Ethereum-linked exposure was also trimmed during the same period. Goldman reduced its spot Ethereum ETF holdings by 27.2%, leaving the bank with 40.7 million shares worth approximately $1.0 billion at the close of 2025. The combined reductions came as digital asset markets declined sharply during the quarter, with the crypto price index tracking a broad downturn across major assets and ETF flows. Market data showed spot Bitcoin ETFs recorded $1.15 billion in net outflows during the quarter, while spot Ethereum ETFs posted $1.46 billion in withdrawals.

At the same time, Goldman initiated new exposure to alternative digital assets through regulated vehicles. The filing showed first-time positions in spot XRP and Solana ETFs, totaling $261 million spread across ten products. The allocation included $152.2 million in XRP ETFs and $108.9 million in Solana ETFs, both of which launched during the fourth quarter. After the adjustments, Goldman’s total crypto-related exposure reached $2.36 billion, accounting for 0.33% of its overall investment portfolio, according to the filing.

The rebalancing followed a period of heightened volatility in crypto prices. Bitcoin declined from about $114,000 at the end of September 2025 to around $88,400 by year-end, while Ether fell from roughly $4,140 to $2,970 over the same span. By February 2026, Bitcoin had dropped further to approximately $67,000, representing a nearly 50% decline from its September peak near $126,000, based on market pricing data referenced alongside the filing.

Historical disclosures show Goldman had expanded its crypto ETF exposure steadily before the fourth-quarter pullback. During the first quarter of 2025, the bank held 30.8 million shares of BlackRock’s spot Bitcoin ETF valued at $1.4 billion, making it the largest known holder of that product at the time. Holdings grew further to an estimated 35 million shares by the third quarter before the Q4 reduction. The firm’s exposure to digital assets has remained exclusively through ETFs rather than direct token holdings, according to the filings.

The Q4 adjustments coincided with broader institutional caution toward crypto-linked products. Spot ETFs were used as the primary access point for large financial institutions seeking exposure while managing custody and regulatory considerations tied to coin market cap–weighted assets and benchmark crypto price movements. Commentary accompanying the filing described the positions as actively managed, with portfolio decisions driven by market conditions, regulatory developments, and client risk preferences.

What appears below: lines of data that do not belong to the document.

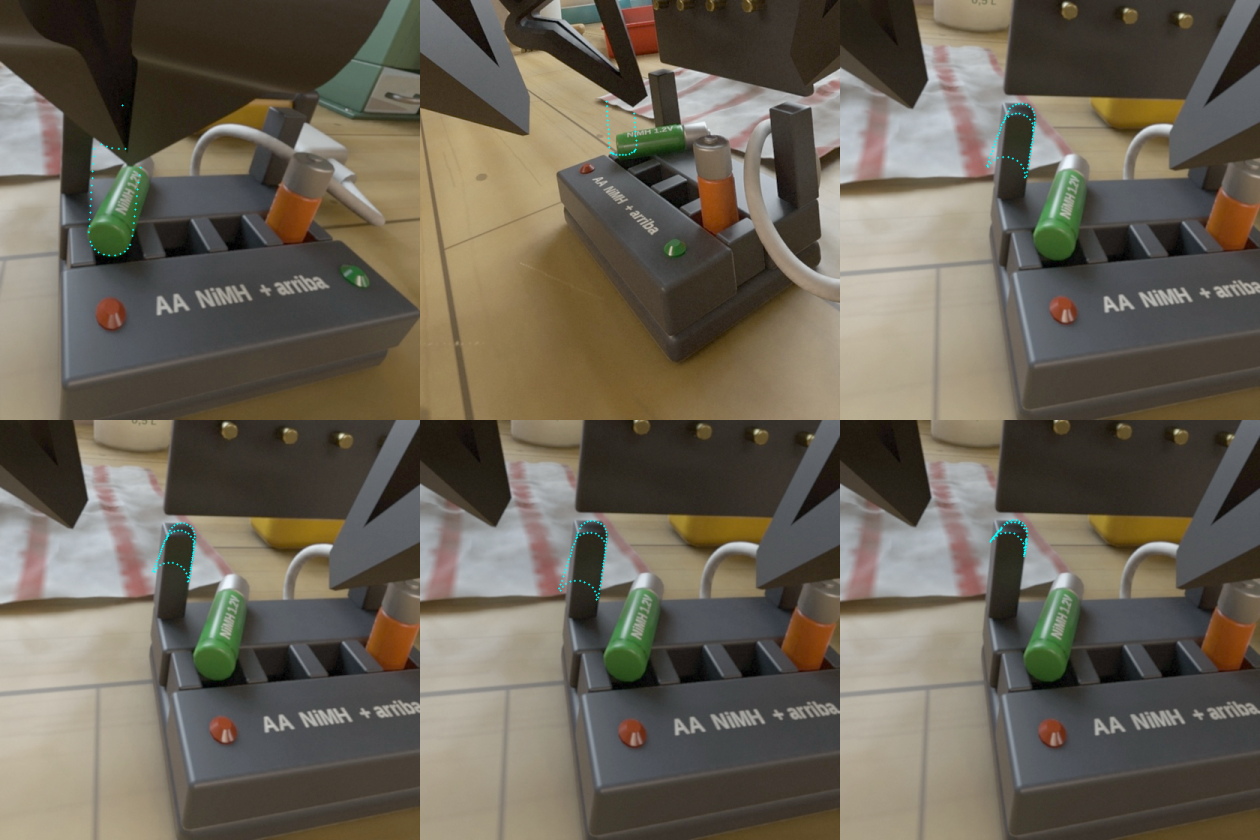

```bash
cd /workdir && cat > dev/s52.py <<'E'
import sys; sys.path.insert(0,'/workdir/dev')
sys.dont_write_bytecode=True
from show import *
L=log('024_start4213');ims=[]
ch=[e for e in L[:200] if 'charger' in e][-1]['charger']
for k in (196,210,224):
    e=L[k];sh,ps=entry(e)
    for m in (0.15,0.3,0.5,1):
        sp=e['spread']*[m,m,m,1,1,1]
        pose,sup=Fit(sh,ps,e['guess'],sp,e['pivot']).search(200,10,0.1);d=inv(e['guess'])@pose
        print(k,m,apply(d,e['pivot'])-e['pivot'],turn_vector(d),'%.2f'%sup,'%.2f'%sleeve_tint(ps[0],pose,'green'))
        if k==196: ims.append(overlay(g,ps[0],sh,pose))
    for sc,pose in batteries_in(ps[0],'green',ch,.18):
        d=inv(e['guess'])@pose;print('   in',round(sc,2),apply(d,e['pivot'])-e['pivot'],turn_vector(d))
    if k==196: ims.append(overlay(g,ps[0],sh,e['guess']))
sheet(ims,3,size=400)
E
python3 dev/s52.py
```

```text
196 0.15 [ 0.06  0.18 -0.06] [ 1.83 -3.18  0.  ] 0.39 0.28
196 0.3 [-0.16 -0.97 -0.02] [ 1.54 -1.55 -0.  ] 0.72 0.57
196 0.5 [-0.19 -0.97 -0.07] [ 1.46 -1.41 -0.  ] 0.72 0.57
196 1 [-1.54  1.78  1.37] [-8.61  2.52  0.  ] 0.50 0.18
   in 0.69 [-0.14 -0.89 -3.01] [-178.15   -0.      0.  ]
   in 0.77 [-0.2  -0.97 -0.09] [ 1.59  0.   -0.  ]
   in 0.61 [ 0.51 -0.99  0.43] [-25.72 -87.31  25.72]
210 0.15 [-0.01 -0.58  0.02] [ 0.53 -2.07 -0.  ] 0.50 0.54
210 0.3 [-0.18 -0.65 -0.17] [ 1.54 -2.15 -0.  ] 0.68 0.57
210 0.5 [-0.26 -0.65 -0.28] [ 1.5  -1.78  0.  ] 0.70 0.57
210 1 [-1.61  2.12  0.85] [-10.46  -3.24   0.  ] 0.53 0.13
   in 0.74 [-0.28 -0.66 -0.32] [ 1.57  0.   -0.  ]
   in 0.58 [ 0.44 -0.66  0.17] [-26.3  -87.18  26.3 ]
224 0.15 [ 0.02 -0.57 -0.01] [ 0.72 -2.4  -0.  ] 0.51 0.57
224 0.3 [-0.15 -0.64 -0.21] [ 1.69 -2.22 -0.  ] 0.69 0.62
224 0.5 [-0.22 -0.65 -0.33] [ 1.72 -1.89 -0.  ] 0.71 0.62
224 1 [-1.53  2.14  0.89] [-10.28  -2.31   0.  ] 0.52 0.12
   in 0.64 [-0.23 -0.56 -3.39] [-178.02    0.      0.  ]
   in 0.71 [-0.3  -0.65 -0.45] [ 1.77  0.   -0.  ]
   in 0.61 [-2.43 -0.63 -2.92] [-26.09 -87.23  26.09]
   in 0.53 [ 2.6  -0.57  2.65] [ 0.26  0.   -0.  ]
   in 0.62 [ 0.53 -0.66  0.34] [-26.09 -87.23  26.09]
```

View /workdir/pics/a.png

Separately, Goldman announced in December 2025 that it agreed to acquire ETF provider Innovator for $2 billion, with the transaction expected to close in the second quarter of 2026. The acquisition would allow the firm to launch proprietary ETF products, including potential crypto-linked offerings, rather than relying solely on third-party issuers. Earlier internal research published in January 2026 identified regulatory reform as the largest catalyst for institutional adoption, noting that 35% of surveyed institutions cited regulatory uncertainty as the main barrier to deeper involvement in digital assets.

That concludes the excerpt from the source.